In a recent talk, Hans-Werner Sinn, professor of economics at Munich University and head of the ifo-Institute of economic research in Munich, hit the nail on the head when he said: “Anybody who believes that a highly developed industrial country like Germany can be electrified by renewable energies is not facing up to reality.” Unfortunately, most German consumers and voters are still not facing up to reality, but increasingly dislike the side-effects of the German “Energiewende”. Considering the legacy of more than ten years of highly subsidized renewable energies, a phase out of nuclear energy capacities, and a more and more dysfunctional energy market, the new German government is caught between a rock and a hard place. On the one hand, the new super minister, Sigmar Gabriel, in charge of economic policy as well as energy issues, wants to nurse the economic winners of renewable energy subsidies and other stakeholders of heavy involvement of the state in energy markets, on the other hand, he is well aware of the dangers of rising energy prices to German economic development. Though energy intensive companies that compete globally are exempt from paying their share of the renewable energy subsidies, people don’t like this discrimination.
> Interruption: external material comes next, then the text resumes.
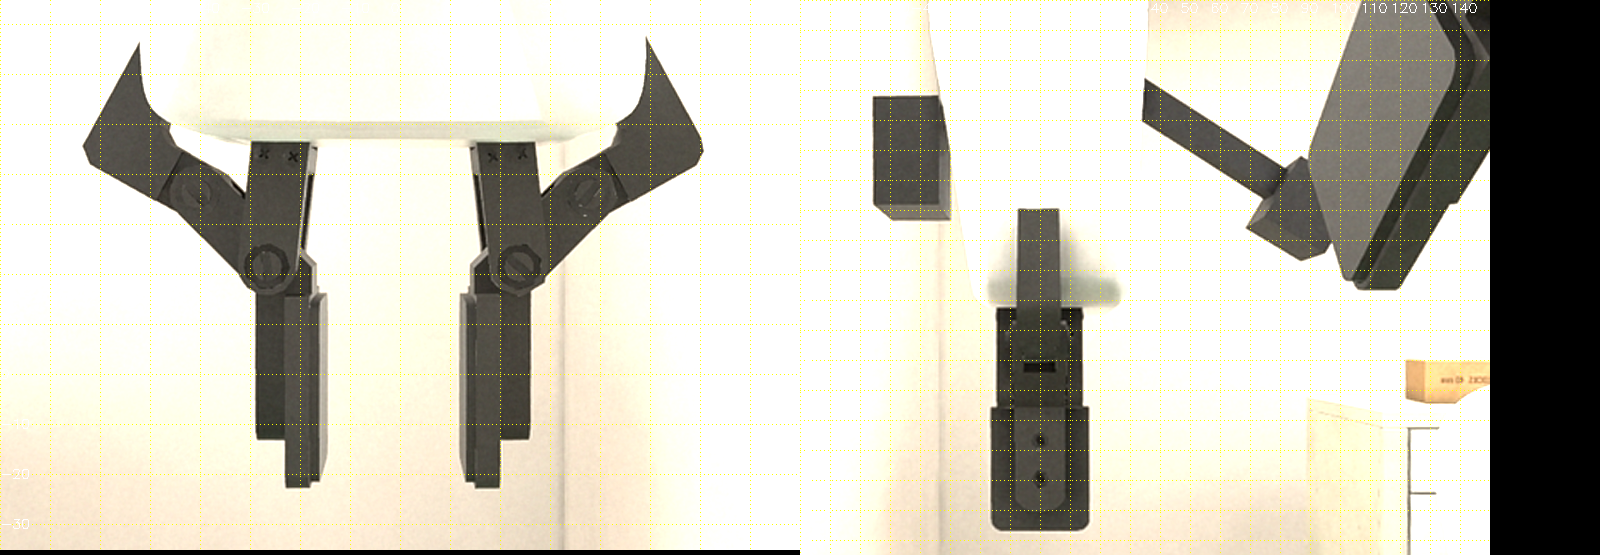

Therefore, Mr. Gabriel is under pressure to keep electricity prices down, without risking a fundamental reform of the renewable energy promotion scheme. Besides the physical and economic constraints, that’s the political reality. Expectedly, the German government prefers to make more smoke rather than take actions. Like others before, Mr. Gabriel plans to cap some renewable goals arbitrarily, force operators of renewable energy power plants to sell their electricity directly at the market while still getting subsidized the difference between the market and the buyback price, and is looking for new ways to redistribute the burden of rising energy prices. Such a kind of window-dressing is started up by dim prospects of a later auctioning of renewable energy promotion contracts.
It is highly doubtful if such measures are really effective in reducing the costs of Germany’s energy transition. Neither will they cure the discrepancy between electricity supply and demand, nor end renewable energy subsidies any time soon. The betting is that Germany is heading for more and more state planning and fine tuning of energy markets, the more so as the German government plans to introduce more stringent energy efficiency standards in commercial property development and private housing, as well as product-related efficiency requirements. At this stage, it is foreseeable that German citizens and entrepreneurs will not only bear the heavy load of rising energy prices, but also suffer from a loss of freedom to act as they see fit. What Mr. Gabriel’s green growth strategy will yield is not economic growth, but growth of state power with more and more intrusion in our civil liberties.